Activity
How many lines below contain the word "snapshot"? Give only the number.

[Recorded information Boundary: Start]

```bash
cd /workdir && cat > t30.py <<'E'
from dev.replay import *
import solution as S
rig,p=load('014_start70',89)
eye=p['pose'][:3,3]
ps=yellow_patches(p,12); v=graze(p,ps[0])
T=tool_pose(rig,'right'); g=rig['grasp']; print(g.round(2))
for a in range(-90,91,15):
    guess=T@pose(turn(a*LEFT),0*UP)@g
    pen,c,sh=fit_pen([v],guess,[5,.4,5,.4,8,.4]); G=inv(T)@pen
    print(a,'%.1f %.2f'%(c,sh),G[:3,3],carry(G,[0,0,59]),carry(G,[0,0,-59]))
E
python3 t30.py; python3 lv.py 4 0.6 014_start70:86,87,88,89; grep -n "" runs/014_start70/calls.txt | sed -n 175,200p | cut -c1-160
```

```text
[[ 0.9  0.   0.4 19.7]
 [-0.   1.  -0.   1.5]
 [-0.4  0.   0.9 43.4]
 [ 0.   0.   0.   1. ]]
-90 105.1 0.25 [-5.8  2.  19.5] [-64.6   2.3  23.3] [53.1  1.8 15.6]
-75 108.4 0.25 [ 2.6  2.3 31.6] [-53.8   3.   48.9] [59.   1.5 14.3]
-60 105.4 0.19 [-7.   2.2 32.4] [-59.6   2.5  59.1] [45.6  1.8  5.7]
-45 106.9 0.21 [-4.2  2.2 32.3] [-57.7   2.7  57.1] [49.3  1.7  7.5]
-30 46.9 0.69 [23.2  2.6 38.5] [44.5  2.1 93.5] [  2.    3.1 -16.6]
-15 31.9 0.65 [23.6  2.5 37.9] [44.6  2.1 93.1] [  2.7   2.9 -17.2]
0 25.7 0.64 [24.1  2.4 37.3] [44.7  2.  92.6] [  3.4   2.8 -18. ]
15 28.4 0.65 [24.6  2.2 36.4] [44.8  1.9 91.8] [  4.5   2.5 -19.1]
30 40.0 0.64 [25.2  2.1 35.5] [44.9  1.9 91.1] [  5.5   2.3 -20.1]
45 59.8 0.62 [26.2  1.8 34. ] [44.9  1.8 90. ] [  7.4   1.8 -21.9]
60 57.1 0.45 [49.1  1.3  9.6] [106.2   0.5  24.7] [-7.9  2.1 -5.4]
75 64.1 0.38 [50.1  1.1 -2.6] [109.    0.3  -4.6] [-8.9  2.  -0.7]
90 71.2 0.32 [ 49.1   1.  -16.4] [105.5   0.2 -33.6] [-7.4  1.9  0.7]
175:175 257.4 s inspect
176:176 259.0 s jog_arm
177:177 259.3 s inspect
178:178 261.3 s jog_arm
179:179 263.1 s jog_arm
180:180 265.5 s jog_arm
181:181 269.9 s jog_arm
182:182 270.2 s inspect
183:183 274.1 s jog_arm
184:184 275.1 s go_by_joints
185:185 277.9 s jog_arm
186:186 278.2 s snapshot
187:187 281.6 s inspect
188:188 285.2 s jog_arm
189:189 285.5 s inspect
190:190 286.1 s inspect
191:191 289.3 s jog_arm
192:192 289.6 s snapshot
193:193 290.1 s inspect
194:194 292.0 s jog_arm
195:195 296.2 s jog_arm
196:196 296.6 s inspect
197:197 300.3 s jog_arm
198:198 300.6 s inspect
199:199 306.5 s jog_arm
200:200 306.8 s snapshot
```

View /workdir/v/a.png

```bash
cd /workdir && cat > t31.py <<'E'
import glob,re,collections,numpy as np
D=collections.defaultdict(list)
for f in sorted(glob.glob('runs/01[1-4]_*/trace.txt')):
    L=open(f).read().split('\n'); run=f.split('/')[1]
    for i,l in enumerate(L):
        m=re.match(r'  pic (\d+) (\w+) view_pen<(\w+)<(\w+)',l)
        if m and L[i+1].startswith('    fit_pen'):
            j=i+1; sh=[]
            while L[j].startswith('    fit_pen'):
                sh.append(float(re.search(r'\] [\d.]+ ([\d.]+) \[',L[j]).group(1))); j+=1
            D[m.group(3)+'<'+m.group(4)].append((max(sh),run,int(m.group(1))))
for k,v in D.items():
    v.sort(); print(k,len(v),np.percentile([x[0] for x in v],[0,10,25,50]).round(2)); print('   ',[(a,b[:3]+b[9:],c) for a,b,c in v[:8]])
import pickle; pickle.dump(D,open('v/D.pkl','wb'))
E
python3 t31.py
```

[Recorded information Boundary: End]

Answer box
3